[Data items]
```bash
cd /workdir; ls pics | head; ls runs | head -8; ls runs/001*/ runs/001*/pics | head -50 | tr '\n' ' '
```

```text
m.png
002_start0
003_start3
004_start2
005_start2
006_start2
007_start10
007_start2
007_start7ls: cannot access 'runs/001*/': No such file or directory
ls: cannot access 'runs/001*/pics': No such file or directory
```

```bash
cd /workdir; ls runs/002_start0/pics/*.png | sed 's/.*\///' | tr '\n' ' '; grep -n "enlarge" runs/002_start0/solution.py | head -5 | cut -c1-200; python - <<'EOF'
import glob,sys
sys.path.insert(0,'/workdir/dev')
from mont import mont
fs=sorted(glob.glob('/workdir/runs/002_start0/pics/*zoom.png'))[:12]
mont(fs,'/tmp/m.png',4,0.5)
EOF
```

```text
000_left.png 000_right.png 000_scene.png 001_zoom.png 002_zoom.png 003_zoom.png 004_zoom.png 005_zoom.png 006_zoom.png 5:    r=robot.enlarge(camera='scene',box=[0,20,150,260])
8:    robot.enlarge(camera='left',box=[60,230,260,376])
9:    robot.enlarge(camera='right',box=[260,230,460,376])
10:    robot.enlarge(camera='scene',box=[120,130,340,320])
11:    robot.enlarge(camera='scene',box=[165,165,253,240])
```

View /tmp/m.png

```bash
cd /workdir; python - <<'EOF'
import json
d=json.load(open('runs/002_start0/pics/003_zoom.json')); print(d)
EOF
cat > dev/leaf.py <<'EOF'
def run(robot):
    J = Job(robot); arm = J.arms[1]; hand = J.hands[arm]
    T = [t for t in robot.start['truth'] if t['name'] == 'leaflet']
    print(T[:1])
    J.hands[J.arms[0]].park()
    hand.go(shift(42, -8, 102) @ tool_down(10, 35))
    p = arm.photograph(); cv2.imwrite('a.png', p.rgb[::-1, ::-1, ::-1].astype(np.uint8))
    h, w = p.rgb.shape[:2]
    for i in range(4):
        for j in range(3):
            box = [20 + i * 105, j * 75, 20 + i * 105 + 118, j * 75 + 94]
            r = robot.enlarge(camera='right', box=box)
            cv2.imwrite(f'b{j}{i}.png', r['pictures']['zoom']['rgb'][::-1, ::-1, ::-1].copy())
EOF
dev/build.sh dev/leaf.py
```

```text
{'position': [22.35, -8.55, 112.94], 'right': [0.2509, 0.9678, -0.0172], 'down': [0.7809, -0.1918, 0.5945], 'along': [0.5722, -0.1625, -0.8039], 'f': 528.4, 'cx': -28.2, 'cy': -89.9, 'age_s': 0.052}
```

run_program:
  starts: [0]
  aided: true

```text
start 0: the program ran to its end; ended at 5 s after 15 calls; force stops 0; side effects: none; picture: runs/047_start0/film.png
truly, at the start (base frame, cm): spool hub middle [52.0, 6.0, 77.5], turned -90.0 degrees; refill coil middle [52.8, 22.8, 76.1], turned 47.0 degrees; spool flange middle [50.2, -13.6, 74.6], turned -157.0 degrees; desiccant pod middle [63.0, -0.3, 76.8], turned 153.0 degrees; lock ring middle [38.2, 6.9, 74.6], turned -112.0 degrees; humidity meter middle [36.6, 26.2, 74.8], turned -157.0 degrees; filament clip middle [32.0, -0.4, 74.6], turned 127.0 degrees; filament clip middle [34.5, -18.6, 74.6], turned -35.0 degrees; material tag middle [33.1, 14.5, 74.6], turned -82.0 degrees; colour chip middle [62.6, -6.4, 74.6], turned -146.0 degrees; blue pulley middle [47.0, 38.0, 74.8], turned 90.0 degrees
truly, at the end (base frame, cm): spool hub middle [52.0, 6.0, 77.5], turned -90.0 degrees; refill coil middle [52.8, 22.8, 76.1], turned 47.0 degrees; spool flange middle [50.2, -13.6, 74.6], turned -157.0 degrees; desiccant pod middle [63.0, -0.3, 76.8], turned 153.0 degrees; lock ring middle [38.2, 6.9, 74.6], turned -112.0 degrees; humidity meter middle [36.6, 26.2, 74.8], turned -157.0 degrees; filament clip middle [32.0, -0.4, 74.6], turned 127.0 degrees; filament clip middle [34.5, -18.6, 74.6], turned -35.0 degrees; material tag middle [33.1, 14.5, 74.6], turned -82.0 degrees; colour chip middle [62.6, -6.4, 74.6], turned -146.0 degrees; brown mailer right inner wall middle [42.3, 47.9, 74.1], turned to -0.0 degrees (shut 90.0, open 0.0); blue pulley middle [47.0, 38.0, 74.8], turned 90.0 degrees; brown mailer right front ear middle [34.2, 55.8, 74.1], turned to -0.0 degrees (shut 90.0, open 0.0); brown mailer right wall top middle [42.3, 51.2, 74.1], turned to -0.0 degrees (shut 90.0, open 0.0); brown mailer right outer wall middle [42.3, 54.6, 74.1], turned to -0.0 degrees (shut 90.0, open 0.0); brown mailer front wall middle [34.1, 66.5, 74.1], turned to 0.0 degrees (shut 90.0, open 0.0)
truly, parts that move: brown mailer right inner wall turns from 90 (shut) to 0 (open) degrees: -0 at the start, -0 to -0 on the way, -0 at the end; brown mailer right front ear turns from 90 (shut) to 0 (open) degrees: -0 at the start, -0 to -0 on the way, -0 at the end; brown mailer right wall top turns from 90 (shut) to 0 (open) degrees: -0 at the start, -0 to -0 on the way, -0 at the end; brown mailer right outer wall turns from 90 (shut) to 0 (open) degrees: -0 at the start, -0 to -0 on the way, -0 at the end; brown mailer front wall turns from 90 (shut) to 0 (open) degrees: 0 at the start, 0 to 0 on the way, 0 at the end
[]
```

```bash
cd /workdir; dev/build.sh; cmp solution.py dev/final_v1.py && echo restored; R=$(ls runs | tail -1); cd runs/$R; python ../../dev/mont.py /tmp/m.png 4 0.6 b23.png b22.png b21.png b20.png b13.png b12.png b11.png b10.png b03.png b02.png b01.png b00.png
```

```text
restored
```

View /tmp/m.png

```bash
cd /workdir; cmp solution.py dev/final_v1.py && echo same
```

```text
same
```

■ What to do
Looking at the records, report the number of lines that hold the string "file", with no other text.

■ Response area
2